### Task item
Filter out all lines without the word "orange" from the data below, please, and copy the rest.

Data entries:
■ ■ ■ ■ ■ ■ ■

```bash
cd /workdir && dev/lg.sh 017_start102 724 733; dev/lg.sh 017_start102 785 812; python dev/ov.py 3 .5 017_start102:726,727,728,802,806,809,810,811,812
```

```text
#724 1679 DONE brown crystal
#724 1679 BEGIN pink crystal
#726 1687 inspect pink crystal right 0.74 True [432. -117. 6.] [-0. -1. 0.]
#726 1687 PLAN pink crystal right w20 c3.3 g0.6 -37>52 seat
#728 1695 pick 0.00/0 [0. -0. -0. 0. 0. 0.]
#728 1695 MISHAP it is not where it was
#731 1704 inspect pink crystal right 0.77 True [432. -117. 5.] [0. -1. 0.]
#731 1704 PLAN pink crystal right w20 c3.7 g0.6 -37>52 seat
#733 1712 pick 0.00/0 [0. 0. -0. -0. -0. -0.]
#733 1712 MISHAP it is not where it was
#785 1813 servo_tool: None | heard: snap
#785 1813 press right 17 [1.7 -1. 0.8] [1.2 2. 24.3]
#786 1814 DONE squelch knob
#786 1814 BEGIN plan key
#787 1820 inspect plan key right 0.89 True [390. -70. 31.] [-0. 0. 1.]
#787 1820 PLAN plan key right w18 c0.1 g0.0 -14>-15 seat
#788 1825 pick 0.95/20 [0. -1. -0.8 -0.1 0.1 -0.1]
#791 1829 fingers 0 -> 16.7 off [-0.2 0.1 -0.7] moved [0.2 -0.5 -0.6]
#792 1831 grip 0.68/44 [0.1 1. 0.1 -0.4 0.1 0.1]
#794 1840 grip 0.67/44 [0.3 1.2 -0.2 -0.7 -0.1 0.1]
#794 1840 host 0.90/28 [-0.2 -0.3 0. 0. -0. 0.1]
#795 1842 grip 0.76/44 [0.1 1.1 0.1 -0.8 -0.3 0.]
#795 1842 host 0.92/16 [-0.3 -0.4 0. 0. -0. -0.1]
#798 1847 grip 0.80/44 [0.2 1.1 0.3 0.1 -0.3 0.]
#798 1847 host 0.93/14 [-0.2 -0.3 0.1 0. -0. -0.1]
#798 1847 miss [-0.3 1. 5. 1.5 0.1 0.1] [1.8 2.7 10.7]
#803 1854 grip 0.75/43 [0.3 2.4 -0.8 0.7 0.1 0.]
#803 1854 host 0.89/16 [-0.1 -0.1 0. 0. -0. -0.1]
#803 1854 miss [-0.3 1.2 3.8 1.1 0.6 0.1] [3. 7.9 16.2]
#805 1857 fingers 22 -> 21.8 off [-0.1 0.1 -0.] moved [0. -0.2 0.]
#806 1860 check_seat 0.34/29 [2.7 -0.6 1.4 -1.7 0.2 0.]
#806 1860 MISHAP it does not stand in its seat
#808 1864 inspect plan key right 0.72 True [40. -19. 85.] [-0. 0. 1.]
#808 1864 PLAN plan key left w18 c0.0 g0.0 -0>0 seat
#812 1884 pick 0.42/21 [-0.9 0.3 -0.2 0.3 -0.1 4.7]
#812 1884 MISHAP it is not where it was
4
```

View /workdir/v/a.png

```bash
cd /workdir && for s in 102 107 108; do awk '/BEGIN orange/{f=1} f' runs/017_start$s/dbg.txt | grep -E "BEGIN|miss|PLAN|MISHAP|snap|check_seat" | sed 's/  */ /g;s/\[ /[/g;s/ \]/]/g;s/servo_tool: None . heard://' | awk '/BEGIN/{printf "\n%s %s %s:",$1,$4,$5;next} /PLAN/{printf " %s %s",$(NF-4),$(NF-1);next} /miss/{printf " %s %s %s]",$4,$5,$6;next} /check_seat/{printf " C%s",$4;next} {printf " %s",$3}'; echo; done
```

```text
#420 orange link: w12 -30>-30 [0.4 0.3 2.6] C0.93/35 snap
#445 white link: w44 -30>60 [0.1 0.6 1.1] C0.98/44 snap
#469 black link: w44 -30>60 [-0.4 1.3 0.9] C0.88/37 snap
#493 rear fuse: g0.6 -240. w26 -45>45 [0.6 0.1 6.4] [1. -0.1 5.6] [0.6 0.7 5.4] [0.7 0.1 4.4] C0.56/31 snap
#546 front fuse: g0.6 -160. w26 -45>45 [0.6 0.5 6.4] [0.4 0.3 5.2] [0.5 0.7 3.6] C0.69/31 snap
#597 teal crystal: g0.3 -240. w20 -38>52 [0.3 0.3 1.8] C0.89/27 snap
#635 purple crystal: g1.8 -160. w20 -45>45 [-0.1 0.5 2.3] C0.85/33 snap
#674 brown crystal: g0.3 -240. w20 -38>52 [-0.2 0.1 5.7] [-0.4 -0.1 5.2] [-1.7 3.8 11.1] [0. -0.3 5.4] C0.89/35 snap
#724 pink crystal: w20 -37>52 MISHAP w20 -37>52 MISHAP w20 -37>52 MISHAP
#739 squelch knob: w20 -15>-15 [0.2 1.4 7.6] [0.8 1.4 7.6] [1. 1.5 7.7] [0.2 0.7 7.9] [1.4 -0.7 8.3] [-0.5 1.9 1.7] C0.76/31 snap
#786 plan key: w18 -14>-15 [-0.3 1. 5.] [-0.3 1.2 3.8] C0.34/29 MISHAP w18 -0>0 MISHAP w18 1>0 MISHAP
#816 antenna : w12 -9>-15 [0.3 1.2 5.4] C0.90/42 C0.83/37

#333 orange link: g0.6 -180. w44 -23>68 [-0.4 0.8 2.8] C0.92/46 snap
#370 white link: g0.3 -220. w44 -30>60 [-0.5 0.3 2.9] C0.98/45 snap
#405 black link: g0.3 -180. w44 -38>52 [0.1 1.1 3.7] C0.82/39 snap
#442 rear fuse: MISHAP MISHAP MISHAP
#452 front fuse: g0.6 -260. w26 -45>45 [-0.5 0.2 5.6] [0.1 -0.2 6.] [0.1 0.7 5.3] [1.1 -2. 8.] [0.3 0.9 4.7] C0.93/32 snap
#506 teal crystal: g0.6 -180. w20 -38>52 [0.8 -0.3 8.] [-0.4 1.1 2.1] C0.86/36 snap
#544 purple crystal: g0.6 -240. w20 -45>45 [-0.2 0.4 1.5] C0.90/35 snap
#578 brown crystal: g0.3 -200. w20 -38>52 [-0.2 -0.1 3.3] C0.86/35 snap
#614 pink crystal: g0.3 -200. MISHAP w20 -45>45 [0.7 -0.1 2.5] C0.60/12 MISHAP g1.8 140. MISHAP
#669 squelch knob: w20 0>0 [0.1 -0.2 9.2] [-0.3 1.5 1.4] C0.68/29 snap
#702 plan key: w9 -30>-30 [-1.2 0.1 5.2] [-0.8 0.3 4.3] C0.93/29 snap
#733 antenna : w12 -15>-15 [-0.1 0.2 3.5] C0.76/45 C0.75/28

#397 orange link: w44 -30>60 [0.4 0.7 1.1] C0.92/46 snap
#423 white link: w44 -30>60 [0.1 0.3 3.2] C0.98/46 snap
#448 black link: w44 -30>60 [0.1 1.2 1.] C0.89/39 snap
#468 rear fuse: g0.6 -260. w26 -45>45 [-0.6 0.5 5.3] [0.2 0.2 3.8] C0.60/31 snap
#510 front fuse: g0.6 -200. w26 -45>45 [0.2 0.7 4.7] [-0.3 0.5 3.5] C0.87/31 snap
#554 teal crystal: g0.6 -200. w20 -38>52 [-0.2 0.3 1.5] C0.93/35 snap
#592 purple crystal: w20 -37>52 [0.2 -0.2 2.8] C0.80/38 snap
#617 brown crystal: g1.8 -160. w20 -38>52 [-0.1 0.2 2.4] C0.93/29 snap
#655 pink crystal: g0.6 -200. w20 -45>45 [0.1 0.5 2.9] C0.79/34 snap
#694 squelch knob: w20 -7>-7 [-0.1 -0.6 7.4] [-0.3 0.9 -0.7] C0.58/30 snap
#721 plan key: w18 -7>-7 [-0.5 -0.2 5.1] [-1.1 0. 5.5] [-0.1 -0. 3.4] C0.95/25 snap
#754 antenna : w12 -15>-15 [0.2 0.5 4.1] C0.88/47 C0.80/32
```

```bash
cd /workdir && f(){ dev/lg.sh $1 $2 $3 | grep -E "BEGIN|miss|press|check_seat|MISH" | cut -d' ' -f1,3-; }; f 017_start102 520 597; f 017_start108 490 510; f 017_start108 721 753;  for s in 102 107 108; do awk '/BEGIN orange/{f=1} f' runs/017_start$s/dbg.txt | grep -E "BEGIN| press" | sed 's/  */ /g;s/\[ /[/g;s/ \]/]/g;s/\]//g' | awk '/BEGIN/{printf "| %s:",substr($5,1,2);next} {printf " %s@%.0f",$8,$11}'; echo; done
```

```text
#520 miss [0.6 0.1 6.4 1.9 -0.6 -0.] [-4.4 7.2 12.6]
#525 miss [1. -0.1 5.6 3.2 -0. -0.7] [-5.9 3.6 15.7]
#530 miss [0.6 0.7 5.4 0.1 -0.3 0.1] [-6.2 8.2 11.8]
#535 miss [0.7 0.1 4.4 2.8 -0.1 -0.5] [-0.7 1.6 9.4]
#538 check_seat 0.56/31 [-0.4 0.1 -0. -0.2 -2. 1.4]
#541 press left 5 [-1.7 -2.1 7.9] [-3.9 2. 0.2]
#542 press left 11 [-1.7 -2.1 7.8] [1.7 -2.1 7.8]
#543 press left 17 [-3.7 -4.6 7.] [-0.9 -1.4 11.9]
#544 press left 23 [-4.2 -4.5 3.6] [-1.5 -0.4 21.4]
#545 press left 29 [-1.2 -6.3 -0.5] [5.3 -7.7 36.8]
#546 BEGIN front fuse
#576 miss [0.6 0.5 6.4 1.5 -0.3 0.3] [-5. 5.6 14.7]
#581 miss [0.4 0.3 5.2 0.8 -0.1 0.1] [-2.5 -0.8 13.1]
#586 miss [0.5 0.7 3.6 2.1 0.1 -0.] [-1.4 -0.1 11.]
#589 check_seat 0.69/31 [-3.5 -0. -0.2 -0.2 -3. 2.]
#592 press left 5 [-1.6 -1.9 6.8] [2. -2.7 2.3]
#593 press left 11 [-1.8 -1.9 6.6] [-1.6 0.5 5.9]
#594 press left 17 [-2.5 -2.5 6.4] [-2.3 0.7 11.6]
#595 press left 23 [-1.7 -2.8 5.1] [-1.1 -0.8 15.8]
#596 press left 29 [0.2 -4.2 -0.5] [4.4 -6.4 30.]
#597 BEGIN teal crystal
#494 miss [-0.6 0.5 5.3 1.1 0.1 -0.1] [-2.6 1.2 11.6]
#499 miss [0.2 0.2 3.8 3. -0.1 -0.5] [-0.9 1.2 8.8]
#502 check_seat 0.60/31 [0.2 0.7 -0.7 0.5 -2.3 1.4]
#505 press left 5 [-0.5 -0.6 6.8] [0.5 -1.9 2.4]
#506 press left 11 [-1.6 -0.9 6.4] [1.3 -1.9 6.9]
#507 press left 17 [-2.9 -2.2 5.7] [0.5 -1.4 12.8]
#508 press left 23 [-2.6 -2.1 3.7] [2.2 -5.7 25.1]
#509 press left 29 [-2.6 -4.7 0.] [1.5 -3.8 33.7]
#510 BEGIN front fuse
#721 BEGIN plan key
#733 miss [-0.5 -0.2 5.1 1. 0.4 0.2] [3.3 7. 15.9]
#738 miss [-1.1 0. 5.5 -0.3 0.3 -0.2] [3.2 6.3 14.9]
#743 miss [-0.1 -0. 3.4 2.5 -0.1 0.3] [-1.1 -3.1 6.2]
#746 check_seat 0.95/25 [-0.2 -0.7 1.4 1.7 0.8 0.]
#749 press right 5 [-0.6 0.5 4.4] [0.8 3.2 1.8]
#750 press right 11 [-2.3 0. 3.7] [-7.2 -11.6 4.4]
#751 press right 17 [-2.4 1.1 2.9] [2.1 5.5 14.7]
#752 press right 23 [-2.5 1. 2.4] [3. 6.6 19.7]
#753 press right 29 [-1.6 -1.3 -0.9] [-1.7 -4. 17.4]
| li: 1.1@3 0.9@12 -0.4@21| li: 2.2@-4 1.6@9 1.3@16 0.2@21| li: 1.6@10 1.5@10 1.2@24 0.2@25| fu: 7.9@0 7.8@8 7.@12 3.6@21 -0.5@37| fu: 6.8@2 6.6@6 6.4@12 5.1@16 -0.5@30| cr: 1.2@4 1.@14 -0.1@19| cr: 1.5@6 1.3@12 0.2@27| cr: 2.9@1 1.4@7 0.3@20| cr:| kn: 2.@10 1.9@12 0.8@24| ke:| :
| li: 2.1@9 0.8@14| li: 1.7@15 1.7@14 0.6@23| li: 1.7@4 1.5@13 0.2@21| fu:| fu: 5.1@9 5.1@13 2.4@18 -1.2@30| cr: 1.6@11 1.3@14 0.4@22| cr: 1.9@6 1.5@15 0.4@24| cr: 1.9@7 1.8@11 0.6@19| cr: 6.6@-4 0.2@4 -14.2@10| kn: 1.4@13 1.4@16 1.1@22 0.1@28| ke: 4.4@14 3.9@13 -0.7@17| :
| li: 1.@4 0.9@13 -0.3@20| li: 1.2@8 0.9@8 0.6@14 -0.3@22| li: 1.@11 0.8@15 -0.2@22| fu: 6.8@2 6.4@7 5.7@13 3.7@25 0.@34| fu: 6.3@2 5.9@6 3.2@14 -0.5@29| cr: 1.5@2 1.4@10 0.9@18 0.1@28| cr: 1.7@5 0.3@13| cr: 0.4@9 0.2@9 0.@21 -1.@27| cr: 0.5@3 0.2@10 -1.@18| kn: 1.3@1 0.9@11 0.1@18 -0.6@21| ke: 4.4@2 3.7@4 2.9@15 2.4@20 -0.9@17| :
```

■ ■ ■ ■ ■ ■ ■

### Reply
cd /workdir && for s in 102 107 108; do awk '/BEGIN orange/{f=1} f' runs/017_start$s/dbg.txt | grep -E "BEGIN|miss|PLAN|MISHAP|snap|check_seat" | sed 's/  */ /g;s/\[ /[/g;s/ \]/]/g;s/servo_tool: None . heard://' | awk '/BEGIN/{printf "\n%s %s %s:",$1,$4,$5;next} /PLAN/{printf " %s %s",$(NF-4),$(NF-1);next} /miss/{printf " %s %s %s]",$4,$5,$6;next} /check_seat/{printf " C%s",$4;next} {printf " %s",$3}'; echo; done
#420 orange link: w12 -30>-30 [0.4 0.3 2.6] C0.93/35 snap
#333 orange link: g0.6 -180. w44 -23>68 [-0.4 0.8 2.8] C0.92/46 snap
#397 orange link: w44 -30>60 [0.4 0.7 1.1] C0.92/46 snap
cd /workdir && f(){ dev/lg.sh $1 $2 $3 | grep -E "BEGIN|miss|press|check_seat|MISH" | cut -d' ' -f1,3-; }; f 017_start102 520 597; f 017_start108 490 510; f 017_start108 721 753;  for s in 102 107 108; do awk '/BEGIN orange/{f=1} f' runs/017_start$s/dbg.txt | grep -E "BEGIN| press" | sed 's/  */ /g;s/\[ /[/g;s/ \]/]/g;s/\]//g' | awk '/BEGIN/{printf "| %s:",substr($5,1,2);next} {printf " %s@%.0f",$8,$11}'; echo; done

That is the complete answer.